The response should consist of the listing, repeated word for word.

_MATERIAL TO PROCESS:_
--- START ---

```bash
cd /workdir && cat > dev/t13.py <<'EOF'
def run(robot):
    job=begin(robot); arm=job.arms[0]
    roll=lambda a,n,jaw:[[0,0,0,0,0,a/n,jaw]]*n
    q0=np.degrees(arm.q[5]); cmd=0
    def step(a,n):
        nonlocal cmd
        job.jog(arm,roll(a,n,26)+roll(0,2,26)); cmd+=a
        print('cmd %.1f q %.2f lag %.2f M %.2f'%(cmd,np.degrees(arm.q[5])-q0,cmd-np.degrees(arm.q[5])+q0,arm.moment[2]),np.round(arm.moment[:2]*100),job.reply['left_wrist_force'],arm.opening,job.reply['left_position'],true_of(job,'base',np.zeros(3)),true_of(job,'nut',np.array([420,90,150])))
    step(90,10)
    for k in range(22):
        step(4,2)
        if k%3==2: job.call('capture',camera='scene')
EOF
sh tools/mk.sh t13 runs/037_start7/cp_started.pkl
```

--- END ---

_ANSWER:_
```bash
cd /workdir && cat > dev/t13.py <<'EOF'
def run(robot):
    job=begin(robot); arm=job.arms[0]
    roll=lambda a,n,jaw:[[0,0,0,0,0,a/n,jaw]]*n
    q0=np.degrees(arm.q[5]); cmd=0
    def step(a,n):
        nonlocal cmd
        job.jog(arm,roll(a,n,26)+roll(0,2,26)); cmd+=a
        print('cmd %.1f q %.2f lag %.2f M %.2f'%(cmd,np.degrees(arm.q[5])-q0,cmd-np.degrees(arm.q[5])+q0,arm.moment[2]),np.round(arm.moment[:2]*100),job.reply['left_wrist_force'],arm.opening,job.reply['left_position'],true_of(job,'base',np.zeros(3)),true_of(job,'nut',np.array([420,90,150])))
    step(90,10)
    for k in range(22):
        step(4,2)
        if k%3==2: job.call('capture',camera='scene')
EOF
sh tools/mk.sh t13 runs/037_start7/cp_started.pkl
```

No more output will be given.